Anne-Marie: Anne-Marie is Marina's best friend. She is a happy and chatty soul with a caring mother and a brother by the name of Trey. Anne-Marie was the first to befriend Marina after her arrival at Arclight and holds her place as Marina's loyal friend throughout the novel.

Tobin Lutrell: Tobin is the teenage son of James Lutrell, a man who was part of the team that was sent to retrieve marina from the Grey. However, while Marina returned, Tobin's father did not. Because of this, up until the very first Red-Wall alarm, Tobin gave Marina a wide berth. After the Red-Wall alarm and the events that progressed afterward however, Tobin and Marina became much closer. Tobin is hotheaded and a dreamer. Despite his outward appearance, he spends much of his time leafing through the magazines in his apartment, gazing at snow globes, and examining the stars.

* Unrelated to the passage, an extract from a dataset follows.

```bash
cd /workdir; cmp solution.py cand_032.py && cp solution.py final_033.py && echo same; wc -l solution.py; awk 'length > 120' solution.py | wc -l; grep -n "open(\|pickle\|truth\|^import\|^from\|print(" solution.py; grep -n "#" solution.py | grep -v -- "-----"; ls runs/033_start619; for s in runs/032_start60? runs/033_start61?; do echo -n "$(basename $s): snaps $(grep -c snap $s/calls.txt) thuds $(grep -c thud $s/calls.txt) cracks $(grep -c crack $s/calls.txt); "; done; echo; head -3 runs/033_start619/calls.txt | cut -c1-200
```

Honoria Whit: Honoria is the leader of Arclight, and has been for longer than anyone thought. She was a child when the fall of the world began and humans were forced into shelters. Honoria has a bullheaded nature that prevents her from accepting the Fade in any way, shape, or form. She has spent many years burning horrific scars onto her skin just to rid herself of any lingering contact between her and the Fade from decades ago. Honoria is the culprit between Marina's separation from her past as Cherish. She is on a mission to regain ground against the Fade.